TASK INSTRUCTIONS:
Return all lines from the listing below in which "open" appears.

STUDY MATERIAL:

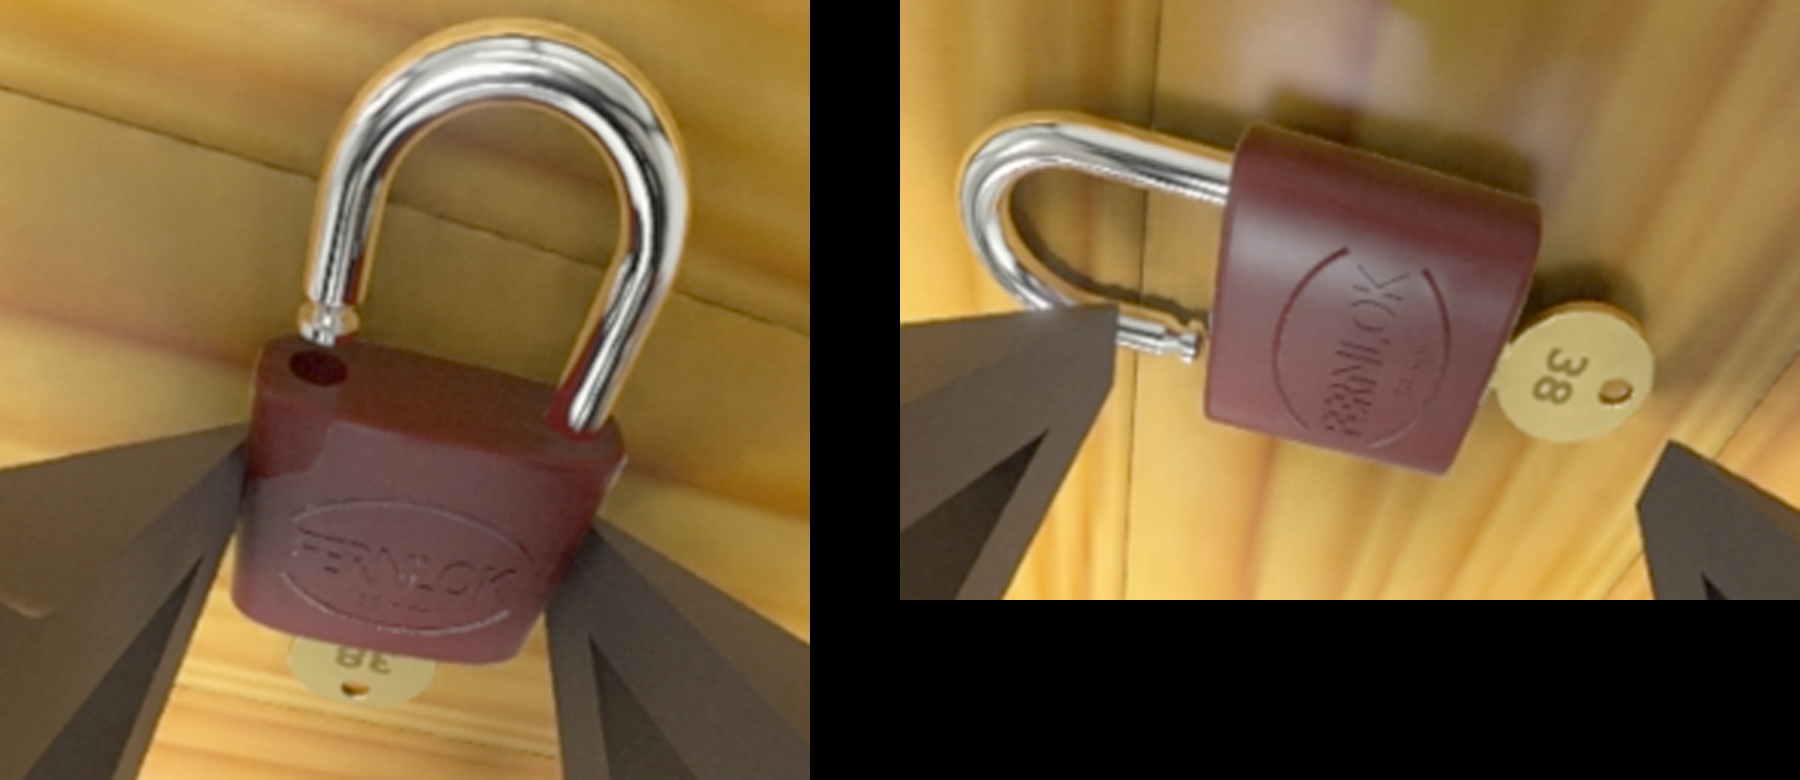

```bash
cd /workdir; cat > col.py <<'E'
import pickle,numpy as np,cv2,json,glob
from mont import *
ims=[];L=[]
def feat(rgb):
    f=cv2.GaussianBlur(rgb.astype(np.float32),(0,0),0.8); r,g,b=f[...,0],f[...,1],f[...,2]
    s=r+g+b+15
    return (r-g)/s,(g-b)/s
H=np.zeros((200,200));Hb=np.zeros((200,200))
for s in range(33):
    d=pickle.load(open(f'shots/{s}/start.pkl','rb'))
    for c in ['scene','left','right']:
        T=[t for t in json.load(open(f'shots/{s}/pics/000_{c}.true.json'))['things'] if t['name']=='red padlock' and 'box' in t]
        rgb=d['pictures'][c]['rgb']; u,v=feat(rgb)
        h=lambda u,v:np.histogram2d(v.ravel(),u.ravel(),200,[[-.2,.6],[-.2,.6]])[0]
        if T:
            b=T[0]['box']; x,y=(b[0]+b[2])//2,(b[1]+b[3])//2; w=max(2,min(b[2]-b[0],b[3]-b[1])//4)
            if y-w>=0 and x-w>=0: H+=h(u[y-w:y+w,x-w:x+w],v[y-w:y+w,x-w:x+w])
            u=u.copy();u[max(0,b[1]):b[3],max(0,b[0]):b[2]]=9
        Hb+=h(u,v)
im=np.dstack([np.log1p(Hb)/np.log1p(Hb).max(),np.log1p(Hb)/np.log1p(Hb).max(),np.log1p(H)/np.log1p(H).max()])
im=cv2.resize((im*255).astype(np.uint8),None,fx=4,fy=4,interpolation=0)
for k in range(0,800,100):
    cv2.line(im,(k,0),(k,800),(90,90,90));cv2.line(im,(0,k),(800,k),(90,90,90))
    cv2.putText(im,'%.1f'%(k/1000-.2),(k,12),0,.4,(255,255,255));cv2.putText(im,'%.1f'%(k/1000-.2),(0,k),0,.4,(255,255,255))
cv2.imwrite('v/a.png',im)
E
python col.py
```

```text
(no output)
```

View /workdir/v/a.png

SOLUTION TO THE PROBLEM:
    d=pickle.load(open(f'shots/{s}/start.pkl','rb'))
        T=[t for t in json.load(open(f'shots/{s}/pics/000_{c}.true.json'))['things'] if t['name']=='red padlock' and 'box' in t]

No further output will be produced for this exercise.